Scientists discover superbug's rapid path to antibiotic resistance

Clostridioides difficile (C. diff), a type of bacteria which often affects people who have taken antibiotics, is responsible for approximately 2,000 deaths annually in the UK.

Researchers from the University of Sheffield and the University of Manchester have found C. diff is able to evolve high levels of vancomycin resistance very quickly—in less than two months the bacteria could tolerate 32 times the normally effective antibiotic concentration. Their research is published in the journal PLOS Biology.

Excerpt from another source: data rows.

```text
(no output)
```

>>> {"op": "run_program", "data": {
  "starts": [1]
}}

Currently, the antibiotics used to treat C. diff damage beneficial gut bacteria, leading to a high reinfection rate—up to 30% of patients treated with vancomycin experience a second infection within weeks, with the likelihood of further relapses increasing thereafter.

Despite vancomycin's critical role within UK health care, routine monitoring for resistance in clinical settings is lacking, so resistance may be emerging under the radar in hospitals. If widespread resistance were to arise, it would remove this critical treatment option from UK health care.

Antimicrobial resistance (AMR) has been identified by the World Health Organization (WHO) as one of the top global public health and development threats. It is estimated that bacterial AMR was directly responsible for 1.27 million global deaths in 2019 and contributed to 4.95 million deaths.

Jessica Buddle, Ph.D. student at the University of Sheffield and lead author of the study, said, "Our findings highlight the need for vigilant monitoring of vancomycin resistance in UK hospitals. Unchecked resistance could contribute to the large number of patients who have a relapsing infection after successful treatment with vancomycin. More research is essential to inform health care policy and determine if vancomycin remains the best treatment option.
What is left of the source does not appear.